‘Diario austral’, de Antonio Rivero Taravillo

Diario austral

Antonio Rivero Taravillo

La línea del horizonte

Madrid, 2019

148 páginas

 

Por Ricardo Martínez Llorca / @rimllorca

El escollo, a la hora de escribir un libro de viajes contemporáneo, es eludir el turismo. La alternativa es caer en un discurso neocolonial, a pesar de tantas buenas intenciones. Muerta la época de la exploración, que contenía en sí grandes dosis de colonizaciones, se desplegaron toda una suerte de formas de turismo más o menos sofisticadas, desde las grandes cumbres del Himalaya o de Alaska, hasta los puros mochileros sin un duro en el bolsillo que recorren la parte del planeta en la que se puede dormir en las estaciones de tren. Ante las dudas que a uno le genera esta imposibilidad de sentirse viajero, cabe preguntarse si el mejor viaje, el único viaje posible, catalogado como tal, no será el que se guarda en la memoria, el que regresa desde el pasado. Libre de toda condena y lleno de bienestar, ese viaje reflejará quiénes somos, quiénes hemos querido ser, quiénes nos hubiera gustado seguir siendo, quiénes nos atrevimos a ser cuando tuvimos la oportunidad de inventarnos. Quisimos ser un personaje, por encima de la carga de profundidad que marcan los impulsos emocionales dentro de la geografía en la que vivimos habitualmente, y lo conseguimos. En otras palabras: tuvimos la sensación de ser, por fin, libres.
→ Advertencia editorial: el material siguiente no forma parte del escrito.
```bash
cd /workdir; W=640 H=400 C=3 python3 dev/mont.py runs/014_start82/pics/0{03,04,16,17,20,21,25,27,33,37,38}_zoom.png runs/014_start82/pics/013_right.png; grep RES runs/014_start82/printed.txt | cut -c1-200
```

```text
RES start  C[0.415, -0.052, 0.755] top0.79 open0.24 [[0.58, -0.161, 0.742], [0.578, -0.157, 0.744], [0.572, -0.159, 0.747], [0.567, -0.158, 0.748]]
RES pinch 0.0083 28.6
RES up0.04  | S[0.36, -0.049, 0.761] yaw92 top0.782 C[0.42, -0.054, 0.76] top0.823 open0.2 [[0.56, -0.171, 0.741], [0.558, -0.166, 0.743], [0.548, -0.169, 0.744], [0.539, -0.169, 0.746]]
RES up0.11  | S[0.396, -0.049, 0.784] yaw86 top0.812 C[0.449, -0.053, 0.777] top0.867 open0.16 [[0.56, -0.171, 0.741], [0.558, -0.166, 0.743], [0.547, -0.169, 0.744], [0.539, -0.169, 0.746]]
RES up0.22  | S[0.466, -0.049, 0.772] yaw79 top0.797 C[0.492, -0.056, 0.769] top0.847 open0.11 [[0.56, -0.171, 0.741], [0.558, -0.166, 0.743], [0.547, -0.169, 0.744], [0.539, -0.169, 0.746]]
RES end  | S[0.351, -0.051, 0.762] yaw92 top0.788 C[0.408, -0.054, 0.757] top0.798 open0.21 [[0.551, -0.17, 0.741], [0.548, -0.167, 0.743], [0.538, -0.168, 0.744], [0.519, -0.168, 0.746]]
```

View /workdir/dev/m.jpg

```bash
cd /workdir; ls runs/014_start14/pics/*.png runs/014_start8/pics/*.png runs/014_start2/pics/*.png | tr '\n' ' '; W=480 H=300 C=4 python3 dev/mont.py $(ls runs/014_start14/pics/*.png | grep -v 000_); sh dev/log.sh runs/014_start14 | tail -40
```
Con esa envidia de uno mismo comienza Antonio Rivera Taravillo (Melilla, 1963) a redactar esta crónica de un viaje por Argentina. Fue turista no queriendo serlo, como demuestran las paradas de su itinerario: Buenos Aires, Iguazú, Salta, Usuahia, Calafate… Un recorrido que le lleva a pensar que se asomado al conjunto del país, cuando lo que ha visto es el conjunto turístico del país, aunque le pese no haber podido ver otros lugares que no sean los más hermosos. Al margen queda el desierto verde provocado por las extensiones criminales de soja transgénica, la cruel explotación de la industria minera en los Andes o villas miseria como la de Resistencia, además de ciudades y pueblos que jamás han visto el dinero del turista, y que ocupan la mayor parte de la extensión de un país de unas dimensiones inabarcables. Rivera Taravillo hace un enorme esfuerzo por transmitirnos en descripciones los parajes a los que se enfrenta, pues de un enfrentamiento se trata dado que los límites del lenguaje le impiden transmitir las emociones en todo su alcance. Pasea por Caminito, lee a Borges, asiste a espectáculos de tango, ve todo lo que le resulta posible ver, de hecho, es tan visual que apenas hay lugar para diálogos.

Y para hacernos llegar las impresiones de su viaje, recurre a una literatura en la que lo más importante es no cometer errores. No se equivoca ni en los destinos ni en los recursos, algo muy de agradecer en un tiempo en el que los esfuerzos para que se vea al escritor detrás del texto llevan, con frecuencia, a temas y prosas en las que los problemas de narcisismo, por exceso o por defecto, flotan en negro sobre blanco.